Oxidative DNA damage in cultured cells and rat lungs by carcinogenic nickel compounds

DNA damage in cultured cells and in lungs of rats induced by nickel compounds was investigated to clarify the mechanism of nickel carcinogenesis. DNA strand breaks in cultured cells exposed to nickel compounds were measured by using a pulsed field gel electrophoresis technique. Among nickel compounds (Ni3S2, NiO (black), NiO (green), and NiSO4), only Ni3S2, which is highly carcinogenic, induced lesions of both double- and single-stranded DNA in cultured human cells (Raji and HeLa cells). Treatment of cultured HeLa cells with Ni3S2 (10 μg/ml) induced a 1.5-fold increase in 8-hydroxy-2′-deoxyguanosine (8-OH-dG) compared with control, whereas NiO (black), NiO (green), and NiSO4 did not enhance the generation of 8-OH-dG. Intratracheal instillation of Ni3S2, NiO(black), and NiO(green) to Wistar rats increased 8-OH-dG in the lungs significantly. NiSO4 induced a smaller but significant increase in 8-OH-dG. Histological studies showed that all the nickel compounds used induced inflammation in lungs of the rats. Nitric oxide (NO) generation in phagocytic cells induced by Ni3S2, NiO(black), and NiO(green) was examined using macrophage cell line RAW 264.7 cells.
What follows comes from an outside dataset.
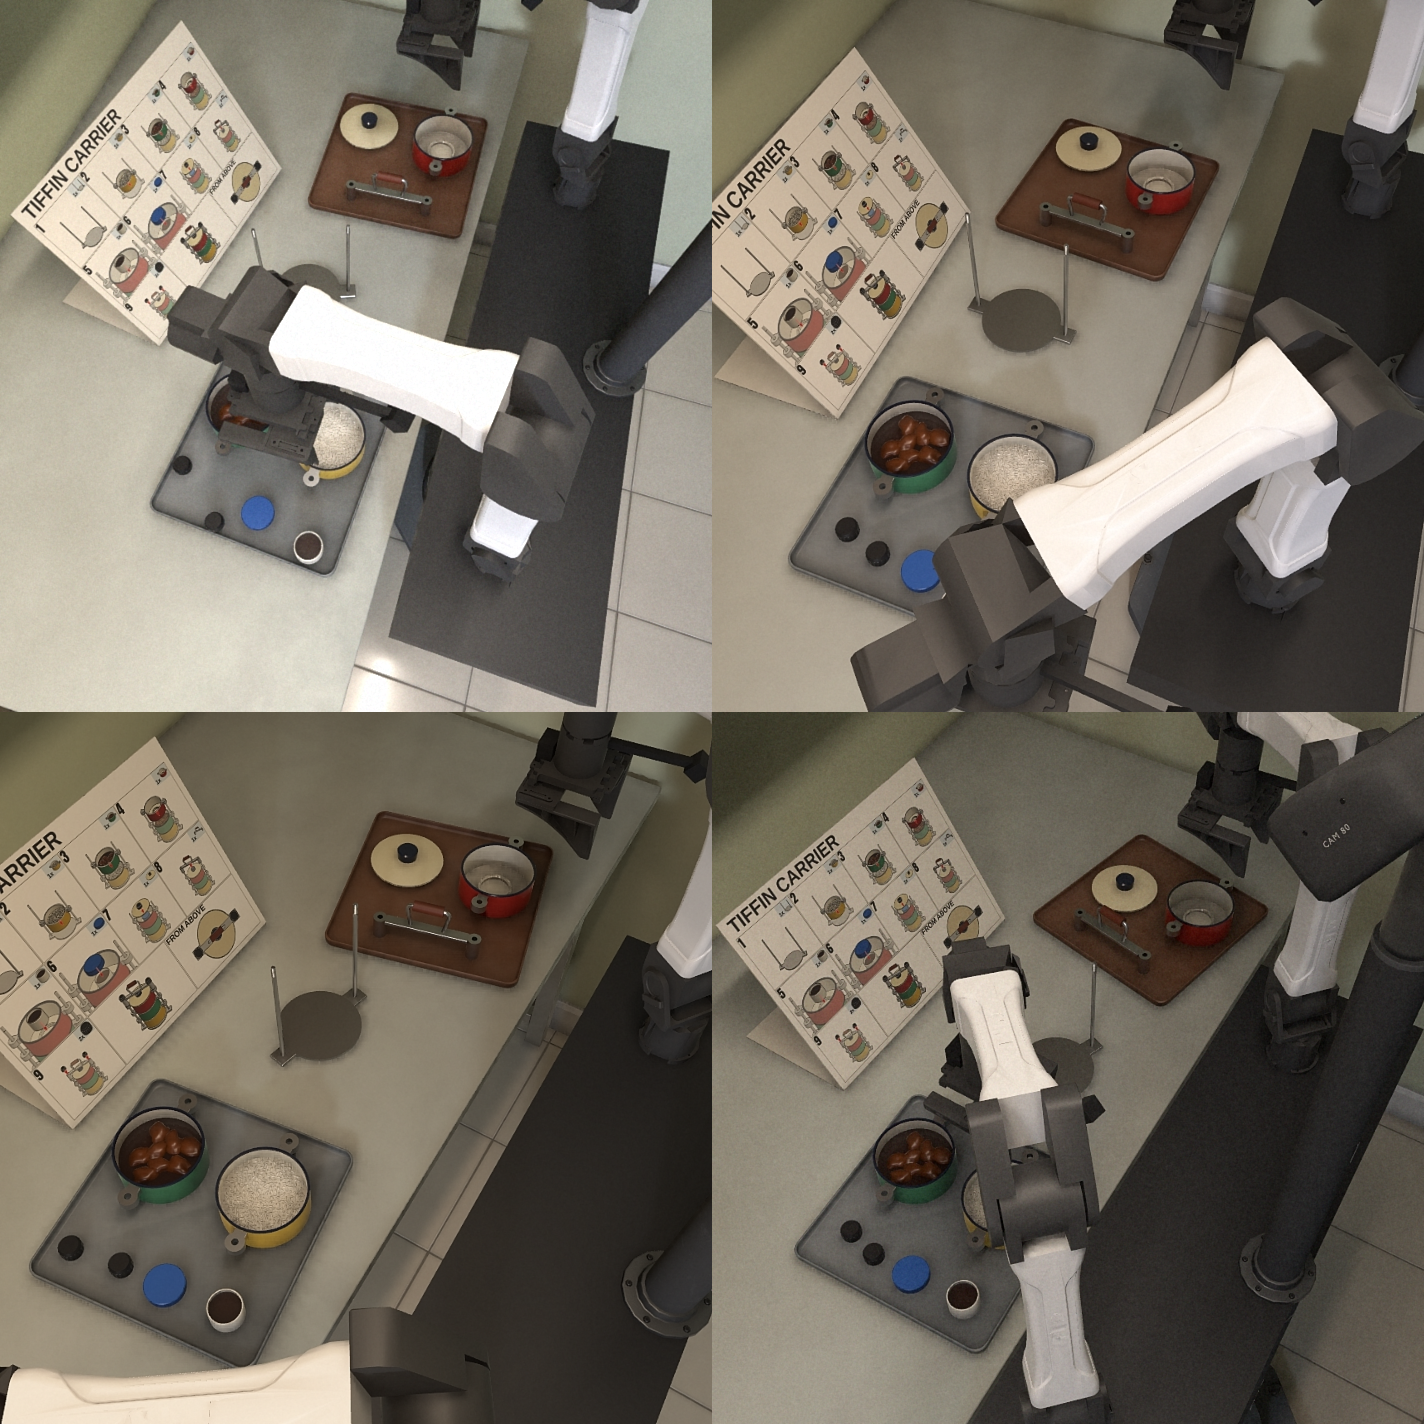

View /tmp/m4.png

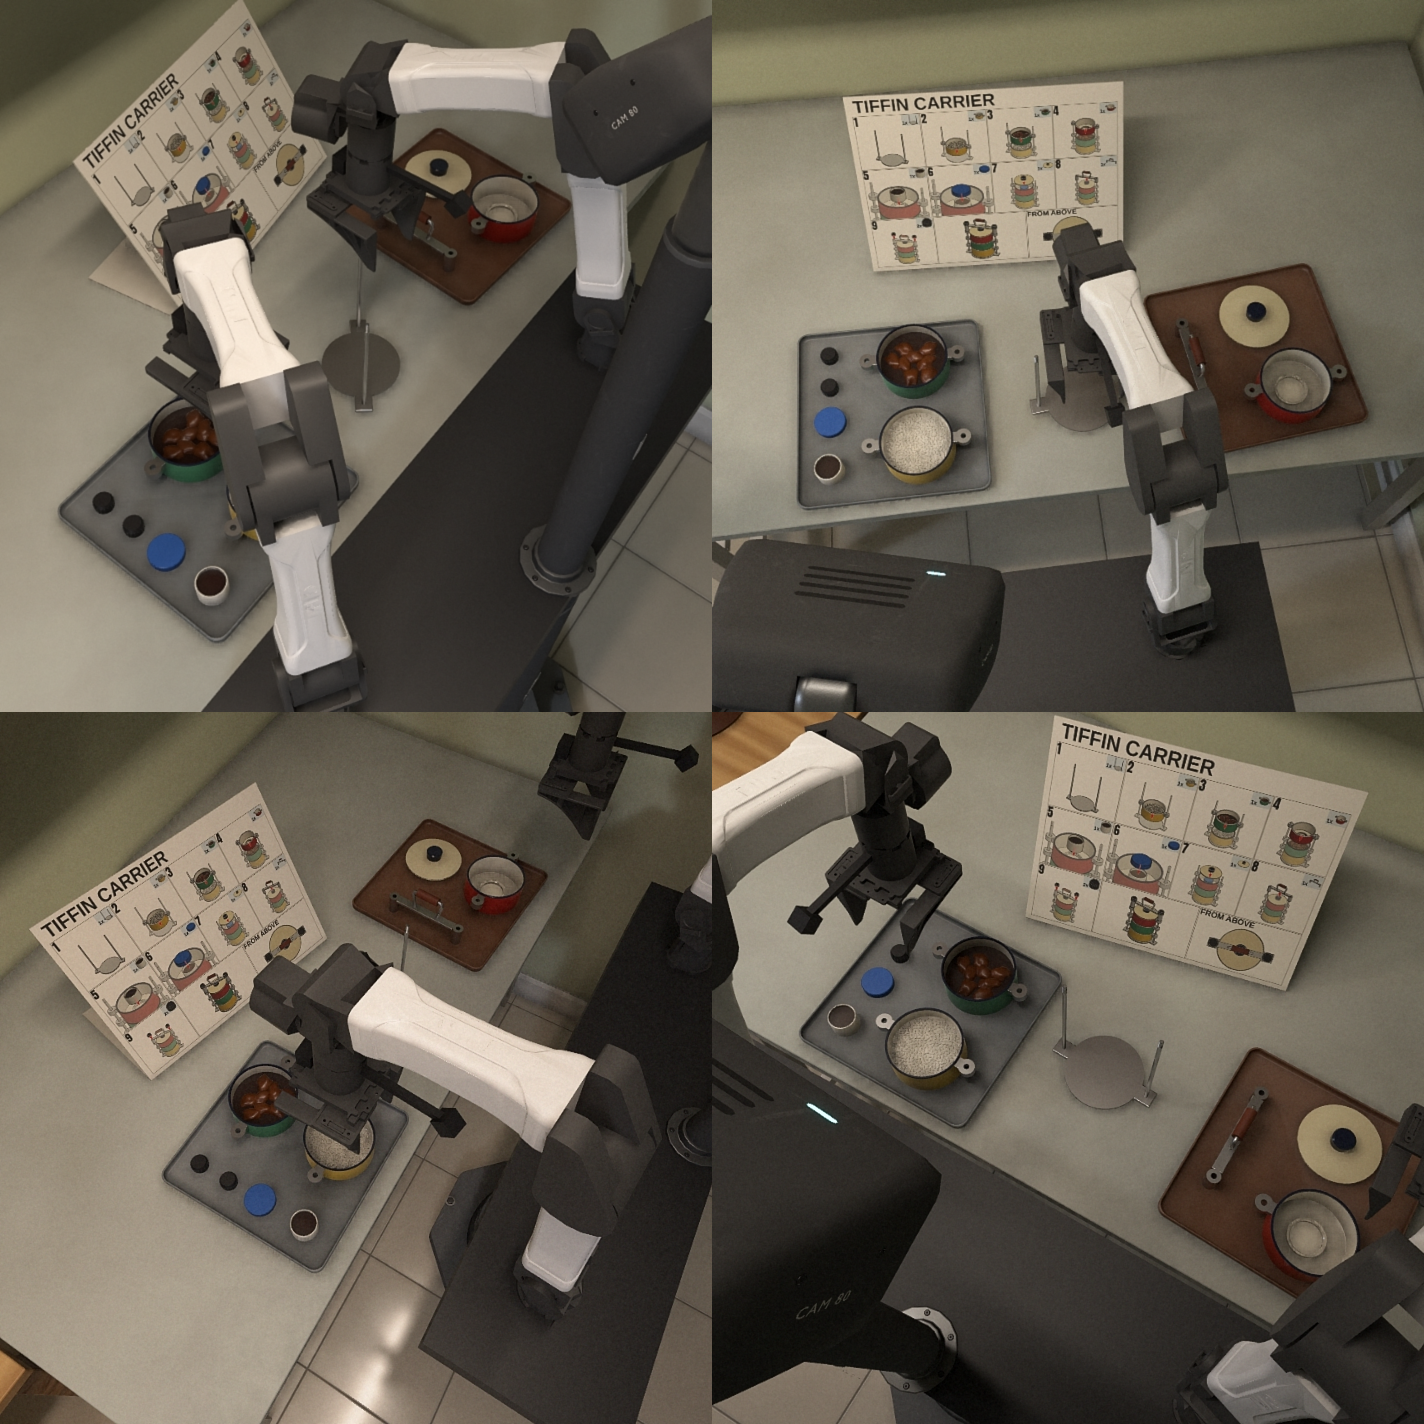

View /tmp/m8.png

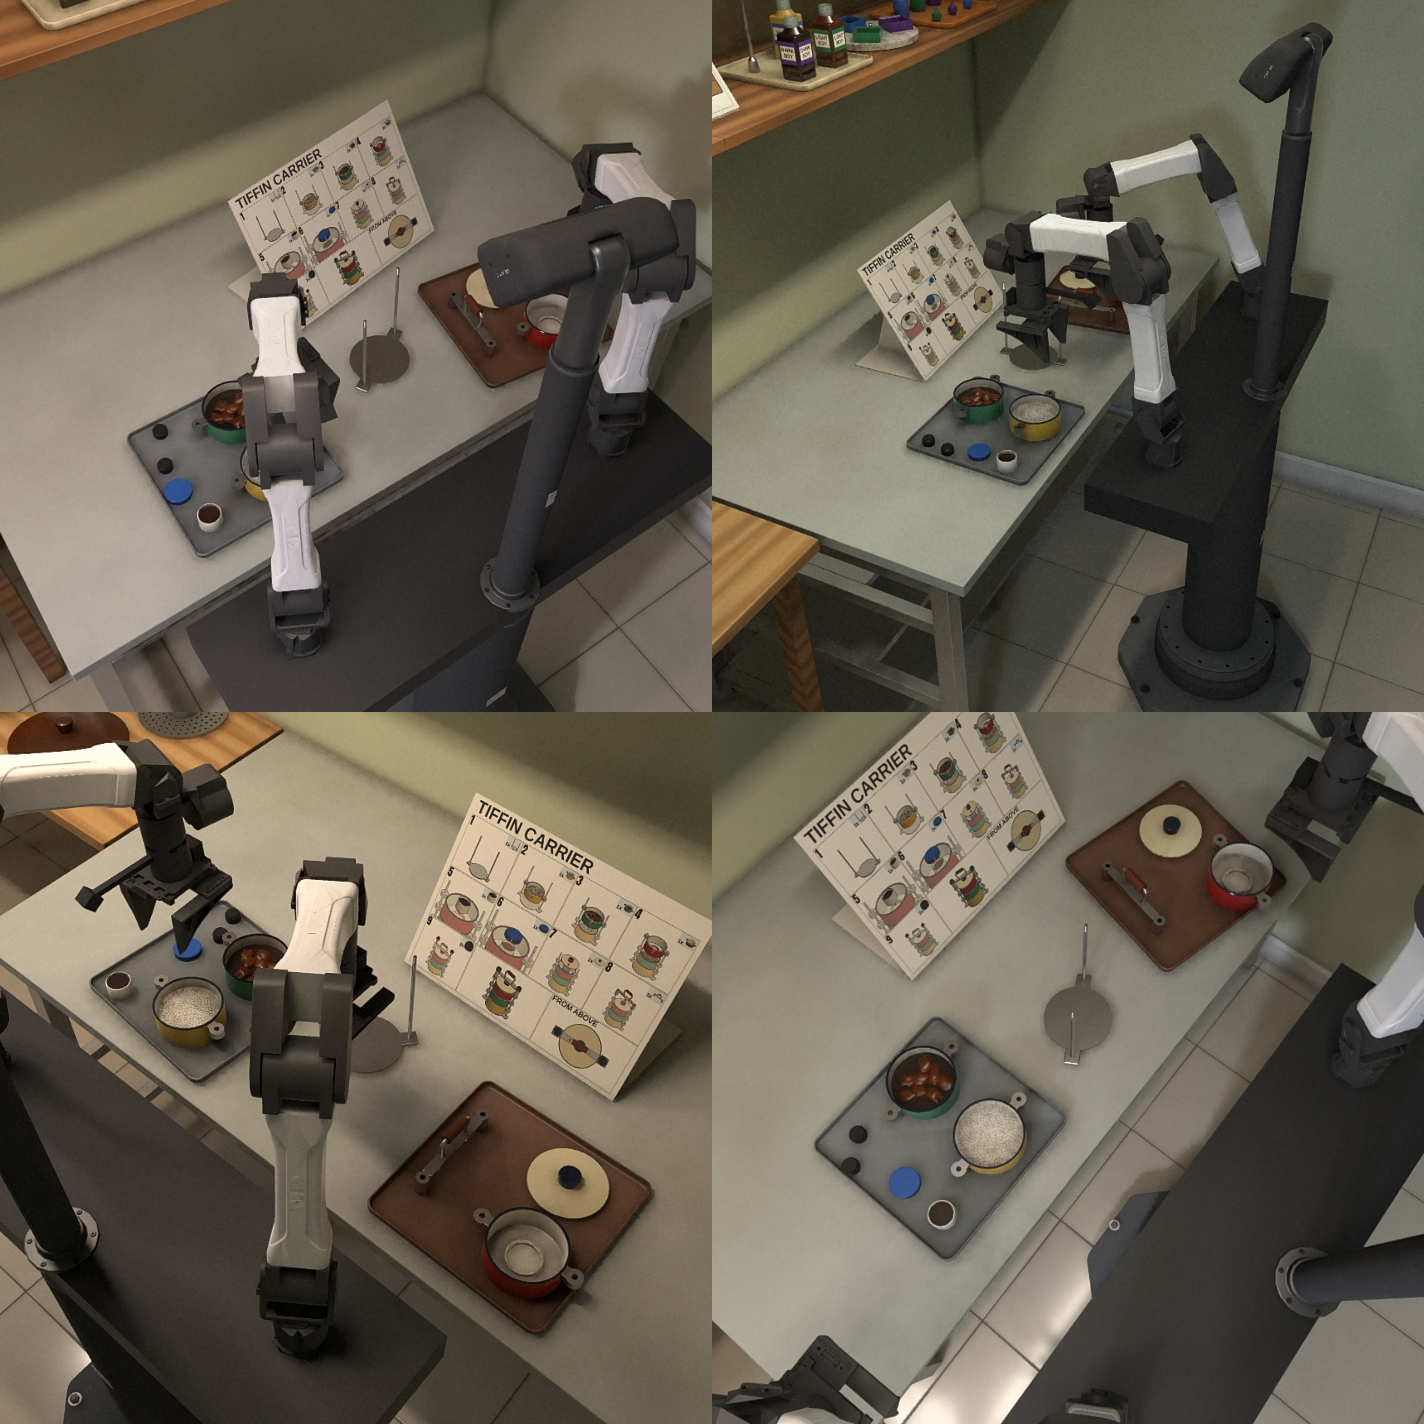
NO generation in RAW 264.7 cells stimulated with lipopolysaccharide was enhanced by all nickel particles. Two mechanisms for nickel-induced oxidative DNA damage have been proposed as follows: all the nickel compounds used induced indirect damage through inflammation, and Ni3S2 also showed direct oxidative DNA damage through H2O2 formation. This double action may explain relatively high carcinogenic risk of Ni3S2.